С коммунистами я расходился по вопросу об оценке роли интеллигенции в русской революции, подготовленной именно этой интеллигенцией, в число которой входят и все "большевики", воспитавшие сотни рабочих в духе социального героизма и высокой интеллектуальности. Русская интеллигенция научная и рабочая - была, остаётся и ещё долго будет единственной ломовой лошадью, запряжённой в тяжкий воз истории России. Несмотря на все толчки и возбуждения, испытанные им, разум народных масс всё ещё остаётся силой, требующей руководства извне.

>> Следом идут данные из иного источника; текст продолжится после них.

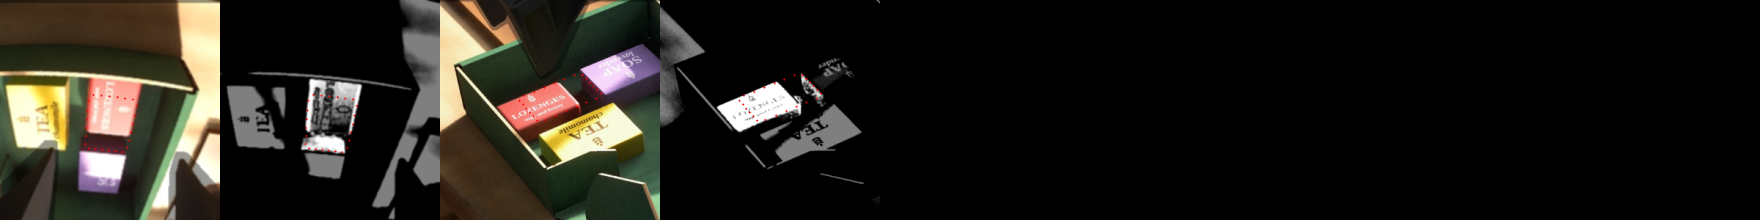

Так думал я 13 лет тому назад и так - ошибался. Эту страницу моих воспоминаний следовало бы вычеркнуть. Но - "написано пером - не вырубишь топором". К тому же: "на ошибках - учимся" - часто повторял Владимир Ильич. Пусть же читатели знают эту мою ошибку. Было бы хорошо, если б она послужила уроком для тех, кто склонен торопиться с выводами из своих наблюдений.

Разумеется, после ряда фактов подлейшего вредительства со стороны части спецов я обязан был переоценить - и переоценил - моё отношение к работникам науки и техники. Такие переоценки кое-чего стоят, особенно - на старости лет.

Должность честных вождей народа - нечеловечески трудна. Но ведь и сопротивление революции, возглавляемой Лениным, было организовано шире и мощнее. К тому же надо принять во внимание, что с развитием "цивилизации" ценность человеческой жизни явно понижается, о чём неоспоримо свидетельствует развитие в современной Европе техники истребления людей и вкуса к этому делу.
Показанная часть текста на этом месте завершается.